36. A method of detecting the presence of human
cytomegalovirus according to claim 30 wherein the immunoglobulins are selected from the group
consisting of monoclonal antibodies, chimeric monoclonal antibodies, bi-specific rearranged antibodies, F(ab) or F(ab')2 fragments alone or in combination with Fc fragments, human monoclonal antibodies having hypervariable segments equivalent to the hypervariable segments of a murine monoclonal antibody that is specifically immunoreactive with human cytomegalovirus, murine monoclonal antibodies, and any combination thereof.
37. A method of detecting the presence of human
cytomegalovirus according to claim 30 wherein the immunoglobulins are MM-HCMV-9B7, MM-HCMV-41C2, MM- HCMV-F15-3B10, and MM-HCMV-15F9.

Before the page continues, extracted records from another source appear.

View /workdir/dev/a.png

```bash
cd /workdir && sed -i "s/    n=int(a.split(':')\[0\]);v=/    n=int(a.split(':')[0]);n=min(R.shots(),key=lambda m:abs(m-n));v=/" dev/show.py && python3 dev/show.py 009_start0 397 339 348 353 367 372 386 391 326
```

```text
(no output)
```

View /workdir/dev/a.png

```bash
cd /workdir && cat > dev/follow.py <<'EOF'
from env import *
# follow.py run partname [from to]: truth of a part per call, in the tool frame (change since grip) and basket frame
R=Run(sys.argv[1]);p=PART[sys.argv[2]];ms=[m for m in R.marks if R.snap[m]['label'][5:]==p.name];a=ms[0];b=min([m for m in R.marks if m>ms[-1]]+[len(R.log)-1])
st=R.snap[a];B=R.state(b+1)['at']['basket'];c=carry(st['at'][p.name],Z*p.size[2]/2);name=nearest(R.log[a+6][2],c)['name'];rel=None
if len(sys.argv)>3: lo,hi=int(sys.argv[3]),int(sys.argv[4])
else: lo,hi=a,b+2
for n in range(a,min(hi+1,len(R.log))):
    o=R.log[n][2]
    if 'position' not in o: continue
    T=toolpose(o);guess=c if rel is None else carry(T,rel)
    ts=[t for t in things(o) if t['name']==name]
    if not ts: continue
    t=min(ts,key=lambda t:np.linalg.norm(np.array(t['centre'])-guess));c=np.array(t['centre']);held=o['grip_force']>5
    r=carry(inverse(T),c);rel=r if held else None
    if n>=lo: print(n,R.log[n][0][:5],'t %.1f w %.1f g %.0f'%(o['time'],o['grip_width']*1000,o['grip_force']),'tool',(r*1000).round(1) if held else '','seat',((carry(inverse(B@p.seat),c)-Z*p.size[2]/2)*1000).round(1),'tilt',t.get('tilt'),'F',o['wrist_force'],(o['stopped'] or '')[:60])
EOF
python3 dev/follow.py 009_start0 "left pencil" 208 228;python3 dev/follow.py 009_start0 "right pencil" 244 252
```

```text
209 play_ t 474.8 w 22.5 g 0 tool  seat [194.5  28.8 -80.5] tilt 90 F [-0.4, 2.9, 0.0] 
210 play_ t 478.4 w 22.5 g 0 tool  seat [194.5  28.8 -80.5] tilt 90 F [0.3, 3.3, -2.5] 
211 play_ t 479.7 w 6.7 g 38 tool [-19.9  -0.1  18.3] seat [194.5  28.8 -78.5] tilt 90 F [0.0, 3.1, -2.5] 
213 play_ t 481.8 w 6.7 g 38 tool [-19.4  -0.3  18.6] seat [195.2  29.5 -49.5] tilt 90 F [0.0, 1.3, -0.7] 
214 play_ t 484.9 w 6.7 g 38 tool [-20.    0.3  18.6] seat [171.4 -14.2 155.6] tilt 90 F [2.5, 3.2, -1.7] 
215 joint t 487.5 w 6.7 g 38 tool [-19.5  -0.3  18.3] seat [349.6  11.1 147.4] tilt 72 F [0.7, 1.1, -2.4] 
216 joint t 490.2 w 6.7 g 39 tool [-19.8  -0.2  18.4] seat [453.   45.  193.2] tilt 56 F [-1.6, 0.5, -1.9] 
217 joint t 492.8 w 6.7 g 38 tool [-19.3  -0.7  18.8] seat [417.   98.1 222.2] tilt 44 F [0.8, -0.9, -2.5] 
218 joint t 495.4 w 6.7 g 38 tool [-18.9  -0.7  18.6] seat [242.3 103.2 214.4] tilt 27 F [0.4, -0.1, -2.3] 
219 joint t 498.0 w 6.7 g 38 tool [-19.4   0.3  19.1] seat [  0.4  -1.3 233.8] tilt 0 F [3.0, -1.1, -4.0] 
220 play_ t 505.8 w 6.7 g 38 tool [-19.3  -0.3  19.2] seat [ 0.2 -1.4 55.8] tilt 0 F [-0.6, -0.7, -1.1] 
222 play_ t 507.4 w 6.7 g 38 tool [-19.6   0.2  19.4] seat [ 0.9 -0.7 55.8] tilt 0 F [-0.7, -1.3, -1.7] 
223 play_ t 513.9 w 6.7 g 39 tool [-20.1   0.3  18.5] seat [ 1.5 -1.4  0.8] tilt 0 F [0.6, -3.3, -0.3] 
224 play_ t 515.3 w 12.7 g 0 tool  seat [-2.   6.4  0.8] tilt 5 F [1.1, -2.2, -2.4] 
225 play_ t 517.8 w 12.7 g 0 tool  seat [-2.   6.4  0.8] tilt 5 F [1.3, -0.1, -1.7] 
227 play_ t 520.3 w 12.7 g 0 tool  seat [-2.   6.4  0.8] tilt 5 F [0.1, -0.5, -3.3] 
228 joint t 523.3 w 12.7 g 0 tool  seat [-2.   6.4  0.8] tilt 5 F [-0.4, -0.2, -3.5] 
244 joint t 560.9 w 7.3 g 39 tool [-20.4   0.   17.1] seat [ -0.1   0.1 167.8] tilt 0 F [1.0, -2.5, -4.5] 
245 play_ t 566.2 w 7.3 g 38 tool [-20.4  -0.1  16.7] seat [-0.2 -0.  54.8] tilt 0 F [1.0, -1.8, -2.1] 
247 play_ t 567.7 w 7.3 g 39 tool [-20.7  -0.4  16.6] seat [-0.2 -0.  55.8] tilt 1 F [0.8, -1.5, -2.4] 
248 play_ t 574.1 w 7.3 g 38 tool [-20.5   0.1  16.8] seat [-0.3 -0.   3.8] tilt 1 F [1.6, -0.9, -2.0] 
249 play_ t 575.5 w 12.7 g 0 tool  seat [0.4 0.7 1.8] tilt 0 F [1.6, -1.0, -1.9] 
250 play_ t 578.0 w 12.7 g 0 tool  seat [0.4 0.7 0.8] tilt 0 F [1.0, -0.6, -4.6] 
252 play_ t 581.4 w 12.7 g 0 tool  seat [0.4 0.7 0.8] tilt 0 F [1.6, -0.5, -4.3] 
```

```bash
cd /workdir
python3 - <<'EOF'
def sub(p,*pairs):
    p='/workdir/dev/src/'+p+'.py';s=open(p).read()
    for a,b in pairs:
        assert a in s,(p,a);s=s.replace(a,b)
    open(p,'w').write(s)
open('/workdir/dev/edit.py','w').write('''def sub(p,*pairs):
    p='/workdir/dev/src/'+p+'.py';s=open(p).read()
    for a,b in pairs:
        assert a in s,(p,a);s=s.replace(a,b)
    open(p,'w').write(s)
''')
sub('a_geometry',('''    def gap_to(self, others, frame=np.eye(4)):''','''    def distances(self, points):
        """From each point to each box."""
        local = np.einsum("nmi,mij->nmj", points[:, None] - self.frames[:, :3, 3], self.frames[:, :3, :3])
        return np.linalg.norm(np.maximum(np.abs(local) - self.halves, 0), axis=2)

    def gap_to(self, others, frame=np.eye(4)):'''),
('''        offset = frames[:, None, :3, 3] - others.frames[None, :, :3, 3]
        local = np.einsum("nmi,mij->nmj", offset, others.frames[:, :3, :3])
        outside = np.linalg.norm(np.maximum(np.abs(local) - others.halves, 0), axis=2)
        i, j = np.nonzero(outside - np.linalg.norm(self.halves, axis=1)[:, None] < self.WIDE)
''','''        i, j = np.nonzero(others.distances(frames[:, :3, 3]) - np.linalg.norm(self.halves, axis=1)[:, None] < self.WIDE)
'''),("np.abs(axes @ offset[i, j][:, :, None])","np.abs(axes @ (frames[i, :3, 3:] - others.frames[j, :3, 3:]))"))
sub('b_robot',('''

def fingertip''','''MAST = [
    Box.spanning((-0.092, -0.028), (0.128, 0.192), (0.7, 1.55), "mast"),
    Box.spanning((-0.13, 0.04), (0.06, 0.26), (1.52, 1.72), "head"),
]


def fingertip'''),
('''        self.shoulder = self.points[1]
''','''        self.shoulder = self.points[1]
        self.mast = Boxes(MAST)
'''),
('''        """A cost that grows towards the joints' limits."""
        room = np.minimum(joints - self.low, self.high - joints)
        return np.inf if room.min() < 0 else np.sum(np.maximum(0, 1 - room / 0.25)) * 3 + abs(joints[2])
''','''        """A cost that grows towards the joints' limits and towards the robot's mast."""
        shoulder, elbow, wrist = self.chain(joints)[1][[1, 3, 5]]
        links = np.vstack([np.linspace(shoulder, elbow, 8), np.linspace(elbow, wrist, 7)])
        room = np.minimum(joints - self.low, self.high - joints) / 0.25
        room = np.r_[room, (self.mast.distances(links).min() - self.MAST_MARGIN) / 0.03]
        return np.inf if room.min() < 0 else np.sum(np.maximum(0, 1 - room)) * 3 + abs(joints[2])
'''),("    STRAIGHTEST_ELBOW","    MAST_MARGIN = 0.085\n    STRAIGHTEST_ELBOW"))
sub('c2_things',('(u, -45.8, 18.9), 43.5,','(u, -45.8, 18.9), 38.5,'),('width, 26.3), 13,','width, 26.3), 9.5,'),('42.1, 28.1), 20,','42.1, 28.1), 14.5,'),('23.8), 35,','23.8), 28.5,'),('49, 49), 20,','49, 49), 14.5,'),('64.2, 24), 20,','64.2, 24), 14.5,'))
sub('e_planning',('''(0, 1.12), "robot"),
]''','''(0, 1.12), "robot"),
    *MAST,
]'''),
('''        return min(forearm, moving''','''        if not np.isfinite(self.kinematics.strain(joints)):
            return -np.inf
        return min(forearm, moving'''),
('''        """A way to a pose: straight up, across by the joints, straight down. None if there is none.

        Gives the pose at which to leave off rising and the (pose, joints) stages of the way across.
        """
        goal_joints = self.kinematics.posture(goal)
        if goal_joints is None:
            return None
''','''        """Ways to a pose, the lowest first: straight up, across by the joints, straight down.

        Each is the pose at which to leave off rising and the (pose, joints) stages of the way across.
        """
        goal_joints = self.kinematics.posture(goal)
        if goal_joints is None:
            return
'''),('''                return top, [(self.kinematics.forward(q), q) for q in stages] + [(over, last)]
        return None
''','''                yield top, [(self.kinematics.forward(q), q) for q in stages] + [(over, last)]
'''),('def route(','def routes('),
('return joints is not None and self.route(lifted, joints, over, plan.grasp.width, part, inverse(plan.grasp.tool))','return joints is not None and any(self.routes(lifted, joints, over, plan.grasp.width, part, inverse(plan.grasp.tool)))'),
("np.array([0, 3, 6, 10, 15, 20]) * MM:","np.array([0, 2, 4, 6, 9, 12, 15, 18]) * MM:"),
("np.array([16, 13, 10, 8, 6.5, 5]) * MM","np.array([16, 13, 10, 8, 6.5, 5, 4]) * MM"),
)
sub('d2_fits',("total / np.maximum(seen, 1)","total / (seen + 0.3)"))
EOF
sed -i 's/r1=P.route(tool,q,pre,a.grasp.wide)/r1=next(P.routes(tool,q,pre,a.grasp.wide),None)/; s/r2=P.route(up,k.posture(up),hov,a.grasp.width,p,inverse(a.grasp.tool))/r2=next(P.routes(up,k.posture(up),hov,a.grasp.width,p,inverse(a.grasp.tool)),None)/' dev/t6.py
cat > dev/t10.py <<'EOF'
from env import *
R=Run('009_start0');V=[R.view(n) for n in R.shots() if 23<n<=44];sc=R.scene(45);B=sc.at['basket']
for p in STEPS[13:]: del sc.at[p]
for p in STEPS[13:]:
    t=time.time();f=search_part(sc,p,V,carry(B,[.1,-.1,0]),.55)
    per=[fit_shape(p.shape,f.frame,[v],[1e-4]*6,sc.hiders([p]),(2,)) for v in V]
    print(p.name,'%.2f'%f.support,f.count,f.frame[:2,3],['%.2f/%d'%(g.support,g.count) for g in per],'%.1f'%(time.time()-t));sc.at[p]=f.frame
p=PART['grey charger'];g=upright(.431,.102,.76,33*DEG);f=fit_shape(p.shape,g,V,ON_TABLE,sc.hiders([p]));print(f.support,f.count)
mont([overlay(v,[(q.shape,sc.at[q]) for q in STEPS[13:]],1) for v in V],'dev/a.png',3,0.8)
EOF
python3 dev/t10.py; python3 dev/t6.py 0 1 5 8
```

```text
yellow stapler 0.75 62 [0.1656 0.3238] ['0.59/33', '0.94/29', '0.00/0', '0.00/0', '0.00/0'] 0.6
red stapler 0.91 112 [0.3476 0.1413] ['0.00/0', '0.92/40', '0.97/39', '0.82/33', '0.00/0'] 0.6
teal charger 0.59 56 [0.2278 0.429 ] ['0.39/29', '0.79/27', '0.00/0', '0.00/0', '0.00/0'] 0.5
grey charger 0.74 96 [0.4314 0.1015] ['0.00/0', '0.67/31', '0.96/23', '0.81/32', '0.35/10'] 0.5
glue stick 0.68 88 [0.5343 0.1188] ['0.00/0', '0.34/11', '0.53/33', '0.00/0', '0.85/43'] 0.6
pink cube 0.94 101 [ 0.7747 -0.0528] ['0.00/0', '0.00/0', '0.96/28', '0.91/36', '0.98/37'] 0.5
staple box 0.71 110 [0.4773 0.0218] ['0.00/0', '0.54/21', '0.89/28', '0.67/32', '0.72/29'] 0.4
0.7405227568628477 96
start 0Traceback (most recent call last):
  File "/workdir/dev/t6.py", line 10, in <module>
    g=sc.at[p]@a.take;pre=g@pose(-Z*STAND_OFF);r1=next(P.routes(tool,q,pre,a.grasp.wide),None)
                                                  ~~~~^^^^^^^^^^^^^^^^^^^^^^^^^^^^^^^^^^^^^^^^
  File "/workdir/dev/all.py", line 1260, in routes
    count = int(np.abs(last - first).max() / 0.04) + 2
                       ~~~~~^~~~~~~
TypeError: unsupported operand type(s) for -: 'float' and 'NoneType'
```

38. A method of detecting the presence of human
cytomegalovirus according to claim 30 wherein at least one immunoglobulin is capable of causing enhancement of the binding and anti-viral capacity of at least one immunoglobulin labeled with a detection molecule.
39. A method of detecting the presence of human
cytomegalovirus according to claim 30 wherein more than one strain of human cytomegalovirus is
detected.
40. A method of detecting the presence of human
cytomegalovirus according to claim 30 wherein extracellular human cytomegalovirus, human
cytomegalovirus glycoproteins expressed on the surface of tissue, or a combination of the two are detected.
41. A method according to claim 30 wherein the combining and detecting steps incorporate an immunoassay format selected from the group consisting of radio- immunoassay, enzyme-linked immunosorbant assay, or immunofluorescence assay.